The AI starter guide nobody sent you. Landscape, costs, tool selection, and where to start. Written by someone who has been in the trenches so you don't have to.

Black and white close-up of a backlit laptop keyboard and trackpad against a dark background

You're reading this because someone at work dropped "we need to use AI" in a meeting and everyone nodded like they knew what that meant. Or maybe you're the one who said it, and you're hoping nobody asks you to define it.

Either way, you're here because there's a gap between the hype and the practical. This guide is not about prompt engineering courses or AGI philosophy. It is the landscape, what things cost, how to pick a tool, and where to actually start. I use this stuff every day. I'm cheap with tokens because they're mine.

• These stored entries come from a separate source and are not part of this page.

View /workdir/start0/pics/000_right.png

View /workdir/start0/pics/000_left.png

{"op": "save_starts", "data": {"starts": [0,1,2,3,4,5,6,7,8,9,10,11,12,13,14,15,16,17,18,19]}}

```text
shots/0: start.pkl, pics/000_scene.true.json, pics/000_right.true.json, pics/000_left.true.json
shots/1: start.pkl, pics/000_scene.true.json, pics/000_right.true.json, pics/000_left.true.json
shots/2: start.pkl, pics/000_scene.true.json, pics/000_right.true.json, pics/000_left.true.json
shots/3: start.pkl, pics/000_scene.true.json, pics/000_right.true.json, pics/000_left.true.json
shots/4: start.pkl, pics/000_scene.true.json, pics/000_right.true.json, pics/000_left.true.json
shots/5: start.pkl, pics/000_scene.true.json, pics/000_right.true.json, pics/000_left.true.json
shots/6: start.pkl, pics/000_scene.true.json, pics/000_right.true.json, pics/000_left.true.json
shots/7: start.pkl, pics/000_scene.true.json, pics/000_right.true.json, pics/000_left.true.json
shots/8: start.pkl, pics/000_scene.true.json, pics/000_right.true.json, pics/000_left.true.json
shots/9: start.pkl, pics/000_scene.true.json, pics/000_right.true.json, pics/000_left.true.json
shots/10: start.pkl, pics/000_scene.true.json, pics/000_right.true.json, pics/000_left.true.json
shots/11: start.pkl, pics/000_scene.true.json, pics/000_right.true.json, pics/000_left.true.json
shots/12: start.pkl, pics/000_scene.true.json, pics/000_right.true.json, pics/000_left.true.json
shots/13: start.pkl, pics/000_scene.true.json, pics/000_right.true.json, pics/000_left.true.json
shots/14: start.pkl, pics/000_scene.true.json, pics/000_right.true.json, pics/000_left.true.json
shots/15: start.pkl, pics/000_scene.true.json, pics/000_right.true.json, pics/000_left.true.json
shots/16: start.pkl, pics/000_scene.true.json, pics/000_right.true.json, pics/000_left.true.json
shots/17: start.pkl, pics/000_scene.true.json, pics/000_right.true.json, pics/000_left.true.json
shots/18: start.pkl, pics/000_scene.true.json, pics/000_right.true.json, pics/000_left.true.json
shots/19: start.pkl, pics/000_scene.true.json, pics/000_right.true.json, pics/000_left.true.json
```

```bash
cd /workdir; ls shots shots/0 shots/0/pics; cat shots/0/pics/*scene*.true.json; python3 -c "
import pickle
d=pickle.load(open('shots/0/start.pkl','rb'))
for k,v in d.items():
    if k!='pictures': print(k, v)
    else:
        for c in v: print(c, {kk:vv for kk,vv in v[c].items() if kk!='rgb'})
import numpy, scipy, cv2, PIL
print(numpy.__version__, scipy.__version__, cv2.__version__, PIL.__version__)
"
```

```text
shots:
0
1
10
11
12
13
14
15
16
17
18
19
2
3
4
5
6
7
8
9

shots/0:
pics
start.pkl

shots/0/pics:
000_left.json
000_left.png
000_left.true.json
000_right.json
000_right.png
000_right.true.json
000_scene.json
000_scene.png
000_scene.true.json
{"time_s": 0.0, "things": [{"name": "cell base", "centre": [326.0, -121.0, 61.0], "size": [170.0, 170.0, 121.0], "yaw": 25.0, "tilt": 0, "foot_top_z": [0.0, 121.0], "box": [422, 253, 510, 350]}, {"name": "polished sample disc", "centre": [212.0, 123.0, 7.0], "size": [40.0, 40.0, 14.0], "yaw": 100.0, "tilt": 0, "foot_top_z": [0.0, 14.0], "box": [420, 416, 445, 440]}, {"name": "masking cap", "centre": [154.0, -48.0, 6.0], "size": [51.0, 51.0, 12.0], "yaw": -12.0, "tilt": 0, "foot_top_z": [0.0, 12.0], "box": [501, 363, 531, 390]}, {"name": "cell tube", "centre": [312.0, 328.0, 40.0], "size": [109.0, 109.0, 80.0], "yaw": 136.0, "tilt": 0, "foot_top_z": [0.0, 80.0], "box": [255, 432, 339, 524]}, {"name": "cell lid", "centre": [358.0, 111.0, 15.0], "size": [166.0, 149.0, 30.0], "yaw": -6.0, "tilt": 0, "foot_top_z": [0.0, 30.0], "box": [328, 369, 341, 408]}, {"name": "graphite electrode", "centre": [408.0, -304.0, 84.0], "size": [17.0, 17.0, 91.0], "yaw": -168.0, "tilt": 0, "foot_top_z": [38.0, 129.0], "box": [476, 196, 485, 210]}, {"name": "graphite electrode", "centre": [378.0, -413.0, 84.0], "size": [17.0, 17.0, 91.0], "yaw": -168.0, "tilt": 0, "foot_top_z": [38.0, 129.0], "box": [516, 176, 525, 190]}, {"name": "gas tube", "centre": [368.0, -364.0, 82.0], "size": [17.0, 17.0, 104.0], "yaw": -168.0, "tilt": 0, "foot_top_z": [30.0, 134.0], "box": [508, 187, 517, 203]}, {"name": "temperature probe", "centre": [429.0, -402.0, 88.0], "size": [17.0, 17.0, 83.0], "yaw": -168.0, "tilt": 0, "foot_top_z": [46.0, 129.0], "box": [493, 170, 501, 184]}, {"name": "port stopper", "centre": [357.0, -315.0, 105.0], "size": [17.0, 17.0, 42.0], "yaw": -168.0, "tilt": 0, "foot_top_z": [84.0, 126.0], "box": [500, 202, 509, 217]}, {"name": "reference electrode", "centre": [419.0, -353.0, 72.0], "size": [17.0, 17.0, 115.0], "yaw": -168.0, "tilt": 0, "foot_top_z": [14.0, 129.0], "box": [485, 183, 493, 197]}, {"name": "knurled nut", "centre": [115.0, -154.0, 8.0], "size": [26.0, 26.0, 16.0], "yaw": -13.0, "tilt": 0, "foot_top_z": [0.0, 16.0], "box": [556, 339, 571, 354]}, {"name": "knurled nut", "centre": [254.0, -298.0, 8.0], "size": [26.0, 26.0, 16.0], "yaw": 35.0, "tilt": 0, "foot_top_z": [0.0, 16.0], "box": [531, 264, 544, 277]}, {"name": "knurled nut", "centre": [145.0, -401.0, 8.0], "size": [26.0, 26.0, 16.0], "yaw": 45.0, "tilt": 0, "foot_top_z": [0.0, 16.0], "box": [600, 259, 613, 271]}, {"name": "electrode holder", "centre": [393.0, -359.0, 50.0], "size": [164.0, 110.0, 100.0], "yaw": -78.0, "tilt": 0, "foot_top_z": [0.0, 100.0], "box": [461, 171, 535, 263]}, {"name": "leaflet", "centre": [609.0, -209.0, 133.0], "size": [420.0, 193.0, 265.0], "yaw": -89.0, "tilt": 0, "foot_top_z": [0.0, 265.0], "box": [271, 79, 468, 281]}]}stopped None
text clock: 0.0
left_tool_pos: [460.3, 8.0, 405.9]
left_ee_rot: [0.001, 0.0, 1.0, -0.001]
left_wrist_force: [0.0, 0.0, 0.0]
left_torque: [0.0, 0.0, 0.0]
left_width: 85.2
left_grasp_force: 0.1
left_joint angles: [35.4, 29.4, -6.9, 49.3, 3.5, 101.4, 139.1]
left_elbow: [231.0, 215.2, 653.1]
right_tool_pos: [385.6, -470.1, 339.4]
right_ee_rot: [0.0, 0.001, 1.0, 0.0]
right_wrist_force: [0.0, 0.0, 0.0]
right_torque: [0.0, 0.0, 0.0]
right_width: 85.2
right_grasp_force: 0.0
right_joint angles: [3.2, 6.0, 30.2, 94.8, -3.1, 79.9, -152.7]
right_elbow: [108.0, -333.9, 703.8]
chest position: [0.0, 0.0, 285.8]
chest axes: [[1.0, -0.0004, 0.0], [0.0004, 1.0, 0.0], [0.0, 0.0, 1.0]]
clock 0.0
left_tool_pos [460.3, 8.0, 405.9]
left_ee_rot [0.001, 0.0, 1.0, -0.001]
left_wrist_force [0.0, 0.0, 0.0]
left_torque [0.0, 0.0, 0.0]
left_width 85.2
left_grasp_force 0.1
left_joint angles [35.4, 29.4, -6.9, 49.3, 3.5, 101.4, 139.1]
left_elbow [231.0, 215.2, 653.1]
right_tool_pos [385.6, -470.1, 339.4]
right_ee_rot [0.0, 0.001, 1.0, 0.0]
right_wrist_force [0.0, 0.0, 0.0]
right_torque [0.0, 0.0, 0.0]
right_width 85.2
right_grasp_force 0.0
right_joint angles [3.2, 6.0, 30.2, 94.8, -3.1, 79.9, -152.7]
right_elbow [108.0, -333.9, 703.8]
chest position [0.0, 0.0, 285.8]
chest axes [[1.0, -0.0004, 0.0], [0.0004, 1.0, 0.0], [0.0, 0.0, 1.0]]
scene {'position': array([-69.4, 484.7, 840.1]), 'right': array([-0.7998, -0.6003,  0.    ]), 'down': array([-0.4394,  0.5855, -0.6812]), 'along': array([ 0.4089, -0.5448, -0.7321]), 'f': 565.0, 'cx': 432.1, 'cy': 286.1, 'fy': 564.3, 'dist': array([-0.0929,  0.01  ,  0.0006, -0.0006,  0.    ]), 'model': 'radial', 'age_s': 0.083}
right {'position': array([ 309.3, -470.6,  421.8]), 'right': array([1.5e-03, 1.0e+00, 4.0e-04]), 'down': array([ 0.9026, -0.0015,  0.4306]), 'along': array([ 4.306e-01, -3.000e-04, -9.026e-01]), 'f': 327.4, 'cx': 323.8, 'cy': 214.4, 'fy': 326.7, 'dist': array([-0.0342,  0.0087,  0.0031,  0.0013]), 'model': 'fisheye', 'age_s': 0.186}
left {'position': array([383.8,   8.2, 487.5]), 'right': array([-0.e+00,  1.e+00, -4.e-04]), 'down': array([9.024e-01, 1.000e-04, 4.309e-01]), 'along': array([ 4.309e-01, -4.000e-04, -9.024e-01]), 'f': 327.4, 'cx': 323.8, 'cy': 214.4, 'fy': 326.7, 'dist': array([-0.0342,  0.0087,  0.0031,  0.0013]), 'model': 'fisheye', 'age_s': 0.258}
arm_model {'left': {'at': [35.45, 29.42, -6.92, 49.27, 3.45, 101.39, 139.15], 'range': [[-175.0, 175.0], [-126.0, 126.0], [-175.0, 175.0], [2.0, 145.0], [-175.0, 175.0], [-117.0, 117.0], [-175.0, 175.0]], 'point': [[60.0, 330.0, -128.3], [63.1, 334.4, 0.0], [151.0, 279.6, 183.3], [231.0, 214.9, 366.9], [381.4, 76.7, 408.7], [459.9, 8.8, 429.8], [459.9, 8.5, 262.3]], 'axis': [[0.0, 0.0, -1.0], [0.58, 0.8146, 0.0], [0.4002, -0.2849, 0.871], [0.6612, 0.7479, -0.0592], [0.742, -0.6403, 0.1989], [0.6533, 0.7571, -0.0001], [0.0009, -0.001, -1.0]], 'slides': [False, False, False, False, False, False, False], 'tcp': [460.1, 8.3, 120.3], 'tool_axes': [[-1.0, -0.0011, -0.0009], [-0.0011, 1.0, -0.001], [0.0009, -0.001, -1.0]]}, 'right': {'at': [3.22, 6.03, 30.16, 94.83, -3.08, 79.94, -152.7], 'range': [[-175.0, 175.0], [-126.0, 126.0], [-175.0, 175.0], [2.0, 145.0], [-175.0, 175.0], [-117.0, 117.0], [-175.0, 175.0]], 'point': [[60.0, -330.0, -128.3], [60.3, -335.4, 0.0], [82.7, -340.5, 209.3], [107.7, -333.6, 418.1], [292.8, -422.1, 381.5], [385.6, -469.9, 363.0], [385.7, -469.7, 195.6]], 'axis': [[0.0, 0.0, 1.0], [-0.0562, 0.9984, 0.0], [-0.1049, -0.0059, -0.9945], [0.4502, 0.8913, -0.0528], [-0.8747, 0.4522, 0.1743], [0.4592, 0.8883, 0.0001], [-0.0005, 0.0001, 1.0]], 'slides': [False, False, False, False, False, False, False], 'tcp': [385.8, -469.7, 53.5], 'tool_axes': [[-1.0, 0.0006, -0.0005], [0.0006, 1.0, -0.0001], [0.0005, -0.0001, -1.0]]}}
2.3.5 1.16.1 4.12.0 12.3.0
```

This is what I would hand someone before they spend a dime.

What It Actually Is

Here's the mental model that changes everything: AI is a next-word prediction engine, not a brain. It doesn't "know" anything. It is really, really good at completing patterns.

When you ask it a question, it is not retrieving a fact from a database. It is calculating the most statistically likely sequence of words that follows your prompt. The fact that those sequences are often correct is remarkable. The fact that they are sometimes confidently wrong is inevitable.

This isn't philosophy. It changes how you prompt, how you trust the output, and how you design around it. You stop asking it "truth" questions and start asking it "plausible completion" questions. You stop treating it like an oracle and start treating it like a very fast, very confident intern who needs supervision.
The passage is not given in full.